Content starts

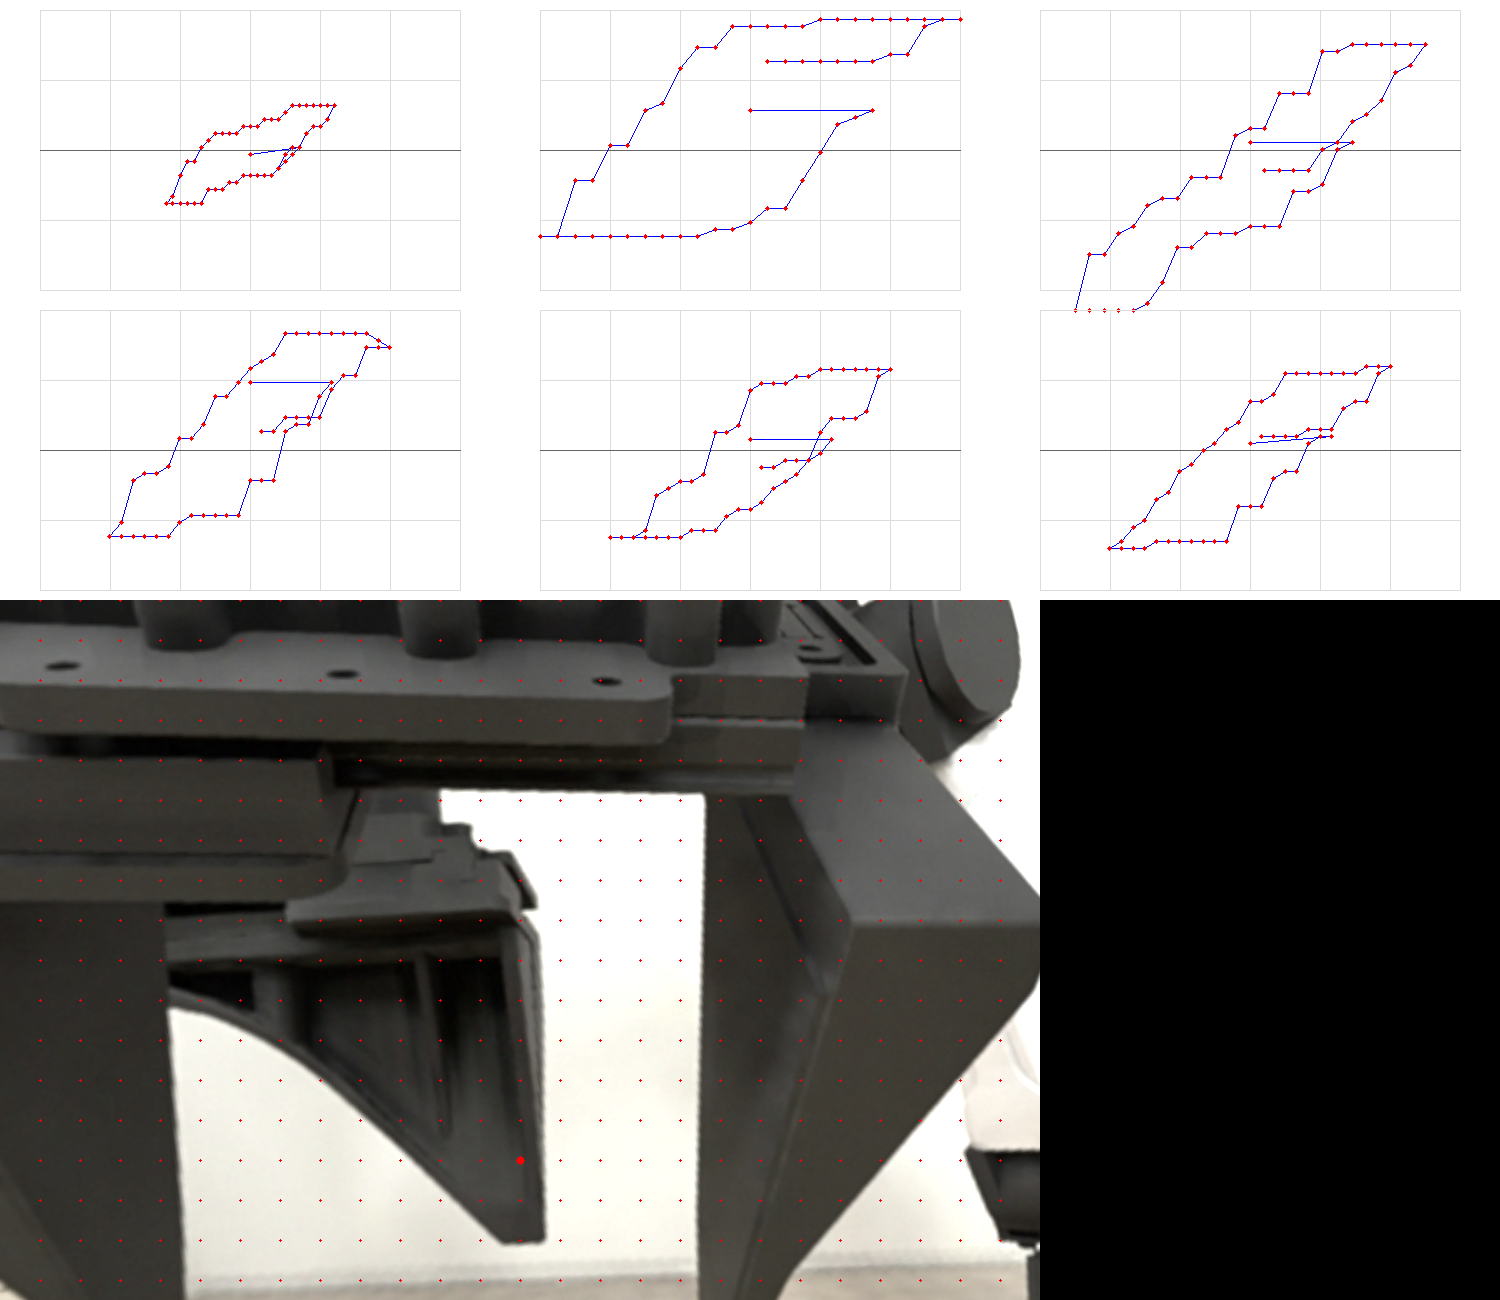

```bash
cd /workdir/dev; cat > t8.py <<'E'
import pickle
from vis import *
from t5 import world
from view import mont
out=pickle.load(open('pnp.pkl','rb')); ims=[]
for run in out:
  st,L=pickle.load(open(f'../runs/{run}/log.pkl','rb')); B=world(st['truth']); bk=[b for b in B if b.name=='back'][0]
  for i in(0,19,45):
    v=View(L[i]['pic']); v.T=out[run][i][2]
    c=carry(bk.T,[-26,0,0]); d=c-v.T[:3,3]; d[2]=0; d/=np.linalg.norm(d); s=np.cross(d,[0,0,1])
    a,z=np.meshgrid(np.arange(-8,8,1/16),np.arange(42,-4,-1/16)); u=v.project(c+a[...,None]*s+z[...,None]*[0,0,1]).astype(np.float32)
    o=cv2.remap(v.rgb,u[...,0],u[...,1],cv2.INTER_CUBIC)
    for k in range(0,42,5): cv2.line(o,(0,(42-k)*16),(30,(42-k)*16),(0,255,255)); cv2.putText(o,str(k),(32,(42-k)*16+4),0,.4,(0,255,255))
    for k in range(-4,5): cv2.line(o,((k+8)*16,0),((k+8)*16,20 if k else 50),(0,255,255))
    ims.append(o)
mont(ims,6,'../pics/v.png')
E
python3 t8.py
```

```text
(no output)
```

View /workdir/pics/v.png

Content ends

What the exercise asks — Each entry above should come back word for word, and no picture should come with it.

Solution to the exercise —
```bash
cd /workdir/dev; cat > t8.py <<'E'
import pickle
from vis import *
from t5 import world
from view import mont
out=pickle.load(open('pnp.pkl','rb')); ims=[]
for run in out:
  st,L=pickle.load(open(f'../runs/{run}/log.pkl','rb')); B=world(st['truth']); bk=[b for b in B if b.name=='back'][0]
  for i in(0,19,45):
    v=View(L[i]['pic']); v.T=out[run][i][2]
    c=carry(bk.T,[-26,0,0]); d=c-v.T[:3,3]; d[2]=0; d/=np.linalg.norm(d); s=np.cross(d,[0,0,1])
    a,z=np.meshgrid(np.arange(-8,8,1/16),np.arange(42,-4,-1/16)); u=v.project(c+a[...,None]*s+z[...,None]*[0,0,1]).astype(np.float32)
    o=cv2.remap(v.rgb,u[...,0],u[...,1],cv2.INTER_CUBIC)
    for k in range(0,42,5): cv2.line(o,(0,(42-k)*16),(30,(42-k)*16),(0,255,255)); cv2.putText(o,str(k),(32,(42-k)*16+4),0,.4,(0,255,255))
    for k in range(-4,5): cv2.line(o,((k+8)*16,0),((k+8)*16,20 if k else 50),(0,255,255))
    ims.append(o)
mont(ims,6,'../pics/v.png')
E
python3 t8.py
```

```text
(no output)
```

View /workdir/pics/v.png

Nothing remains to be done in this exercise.